俺様編集長サマにLOVE NONSTOP!
亮平の温もりを感じられた次の日は、本当に幸せな気持ちになれる。
その中でも今日は、特別幸せな日だ。
なぜなら、プロジェクトの成功が発表されたから。
目標としていた数字の1.5倍を上回り、リーダーとして引っ張った亮平を始め、メンバーのわたしたちも評価されたのだった。

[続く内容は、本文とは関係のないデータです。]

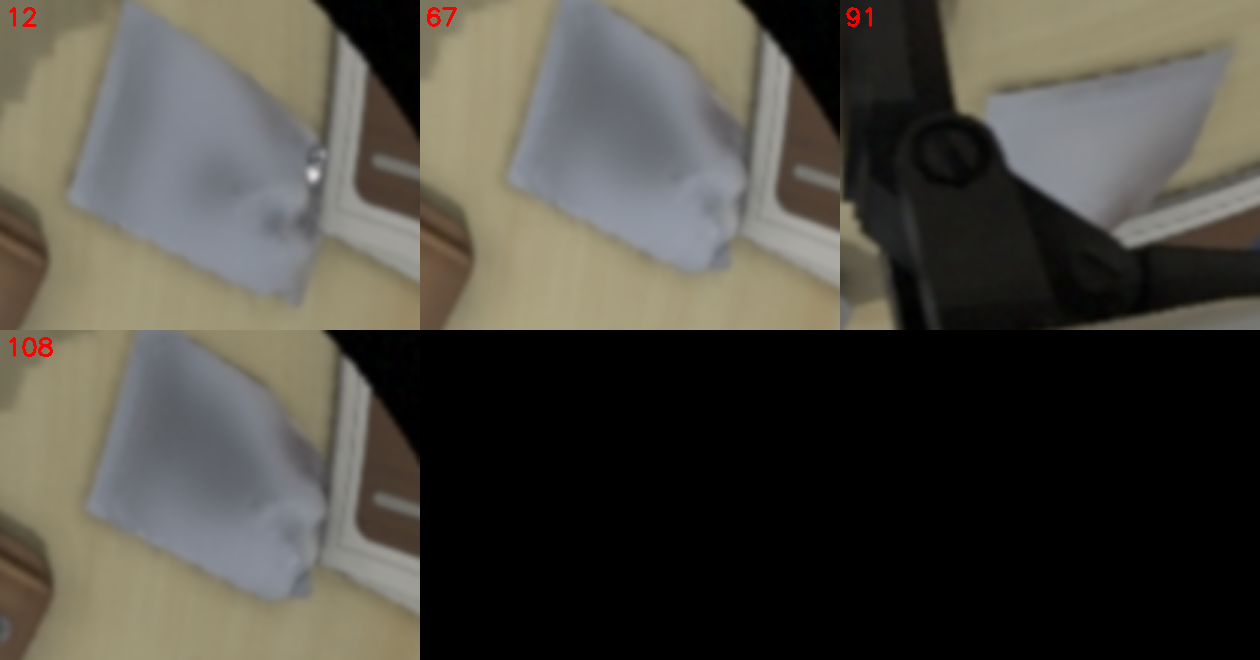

それは本当に快挙な出来事で、亮平は安心した様に、そして須賀さんと住吉さんは感動でいっぱいの顔をしていた。
だけど、わたしは本心では素直に喜べていない。
そんな自分が本当にイヤだけど。
「平瀬さん、顔に正直に出てますよ」
プロジェクト成功でみんなに囲まれている亮平たちから離れて、一人デスクにいたわたしに早川さんが声をかけてきた。
「早川さん…。いいの?みんなの輪に入らなくて」
亮平が表の立役者なら、早川さんは裏の立役者だ。
正直、早川さんがいなければ成り立たなかったものもある。
その早川さんが輪に入っていないのには、違和感があった。
「平瀬さんが浮かない顔してるからですよ。気になっちゃって」
恋のライバルとは思えないくらい、早川さんは優しく話してきたのだった。